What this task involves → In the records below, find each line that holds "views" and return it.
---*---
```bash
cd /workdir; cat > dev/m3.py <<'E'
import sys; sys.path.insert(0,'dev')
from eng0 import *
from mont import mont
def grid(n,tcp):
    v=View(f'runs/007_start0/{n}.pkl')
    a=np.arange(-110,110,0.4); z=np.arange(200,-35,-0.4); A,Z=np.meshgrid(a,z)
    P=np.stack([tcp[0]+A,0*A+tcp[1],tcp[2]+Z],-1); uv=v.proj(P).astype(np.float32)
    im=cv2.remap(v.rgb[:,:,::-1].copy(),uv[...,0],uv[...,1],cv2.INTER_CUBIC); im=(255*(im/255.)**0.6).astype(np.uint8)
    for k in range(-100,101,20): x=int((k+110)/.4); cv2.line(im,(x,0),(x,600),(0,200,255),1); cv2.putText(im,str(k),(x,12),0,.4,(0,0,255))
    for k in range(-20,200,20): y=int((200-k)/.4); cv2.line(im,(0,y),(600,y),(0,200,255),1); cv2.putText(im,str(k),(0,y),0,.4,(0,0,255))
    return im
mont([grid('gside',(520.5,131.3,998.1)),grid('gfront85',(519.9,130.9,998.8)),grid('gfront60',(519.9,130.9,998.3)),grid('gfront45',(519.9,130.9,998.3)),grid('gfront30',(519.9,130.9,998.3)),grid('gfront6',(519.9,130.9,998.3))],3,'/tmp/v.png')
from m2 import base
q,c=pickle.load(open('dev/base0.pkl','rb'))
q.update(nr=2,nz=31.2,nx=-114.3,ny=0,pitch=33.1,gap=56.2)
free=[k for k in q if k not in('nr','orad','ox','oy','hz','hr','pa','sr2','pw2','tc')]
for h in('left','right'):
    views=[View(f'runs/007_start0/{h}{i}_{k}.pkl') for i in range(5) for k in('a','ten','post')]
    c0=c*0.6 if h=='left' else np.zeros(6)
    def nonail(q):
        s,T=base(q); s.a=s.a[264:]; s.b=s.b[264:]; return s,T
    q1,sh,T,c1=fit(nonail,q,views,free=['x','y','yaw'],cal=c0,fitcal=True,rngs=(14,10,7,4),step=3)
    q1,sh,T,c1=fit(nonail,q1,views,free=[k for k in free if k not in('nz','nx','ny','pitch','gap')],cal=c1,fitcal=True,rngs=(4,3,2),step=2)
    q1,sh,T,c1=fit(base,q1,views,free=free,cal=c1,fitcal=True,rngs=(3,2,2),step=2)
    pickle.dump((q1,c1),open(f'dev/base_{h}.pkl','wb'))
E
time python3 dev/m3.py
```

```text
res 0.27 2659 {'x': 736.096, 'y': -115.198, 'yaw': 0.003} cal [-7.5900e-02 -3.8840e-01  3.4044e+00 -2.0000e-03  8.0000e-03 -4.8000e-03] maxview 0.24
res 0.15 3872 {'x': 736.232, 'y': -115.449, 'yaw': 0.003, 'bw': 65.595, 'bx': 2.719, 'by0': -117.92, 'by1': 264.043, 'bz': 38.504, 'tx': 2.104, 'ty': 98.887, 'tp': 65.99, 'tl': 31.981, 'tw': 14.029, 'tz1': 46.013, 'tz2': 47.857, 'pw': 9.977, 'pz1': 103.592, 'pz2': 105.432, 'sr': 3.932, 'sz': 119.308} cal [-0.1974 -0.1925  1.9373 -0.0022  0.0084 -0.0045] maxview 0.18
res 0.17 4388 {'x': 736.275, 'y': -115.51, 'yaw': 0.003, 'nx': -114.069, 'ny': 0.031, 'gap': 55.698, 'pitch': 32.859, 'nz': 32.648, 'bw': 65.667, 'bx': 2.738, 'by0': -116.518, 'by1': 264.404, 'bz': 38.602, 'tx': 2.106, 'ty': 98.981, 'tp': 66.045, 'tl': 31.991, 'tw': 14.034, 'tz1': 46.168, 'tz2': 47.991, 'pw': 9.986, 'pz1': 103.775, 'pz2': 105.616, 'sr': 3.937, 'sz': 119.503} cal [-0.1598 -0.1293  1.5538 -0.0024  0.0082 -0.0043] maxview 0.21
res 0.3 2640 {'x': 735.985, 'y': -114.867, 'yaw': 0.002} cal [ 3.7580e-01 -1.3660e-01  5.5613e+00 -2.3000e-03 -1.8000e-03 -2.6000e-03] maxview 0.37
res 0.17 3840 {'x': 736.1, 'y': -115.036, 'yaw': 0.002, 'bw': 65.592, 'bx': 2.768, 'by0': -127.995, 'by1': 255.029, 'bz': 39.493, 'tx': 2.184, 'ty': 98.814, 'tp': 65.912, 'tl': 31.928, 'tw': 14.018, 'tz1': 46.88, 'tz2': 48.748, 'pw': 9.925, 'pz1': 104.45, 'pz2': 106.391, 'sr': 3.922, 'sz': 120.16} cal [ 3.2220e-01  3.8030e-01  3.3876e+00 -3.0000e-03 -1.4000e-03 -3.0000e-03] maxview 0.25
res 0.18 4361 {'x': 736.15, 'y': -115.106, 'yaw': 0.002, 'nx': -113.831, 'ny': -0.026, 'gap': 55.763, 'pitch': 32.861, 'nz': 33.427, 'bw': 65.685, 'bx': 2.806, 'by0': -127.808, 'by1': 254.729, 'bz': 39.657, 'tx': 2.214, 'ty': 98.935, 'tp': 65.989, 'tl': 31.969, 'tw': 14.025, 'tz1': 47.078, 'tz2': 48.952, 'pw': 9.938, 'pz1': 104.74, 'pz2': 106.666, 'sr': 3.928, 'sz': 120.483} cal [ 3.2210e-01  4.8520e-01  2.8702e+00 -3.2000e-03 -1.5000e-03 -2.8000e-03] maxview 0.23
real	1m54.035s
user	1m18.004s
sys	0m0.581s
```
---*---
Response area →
    views=[View(f'runs/007_start0/{h}{i}_{k}.pkl') for i in range(5) for k in('a','ten','post')]
    q1,sh,T,c1=fit(nonail,q,views,free=['x','y','yaw'],cal=c0,fitcal=True,rngs=(14,10,7,4),step=3)
    q1,sh,T,c1=fit(nonail,q1,views,free=[k for k in free if k not in('nz','nx','ny','pitch','gap')],cal=c1,fitcal=True,rngs=(4,3,2),step=2)
    q1,sh,T,c1=fit(base,q1,views,free=free,cal=c1,fitcal=True,rngs=(3,2,2),step=2)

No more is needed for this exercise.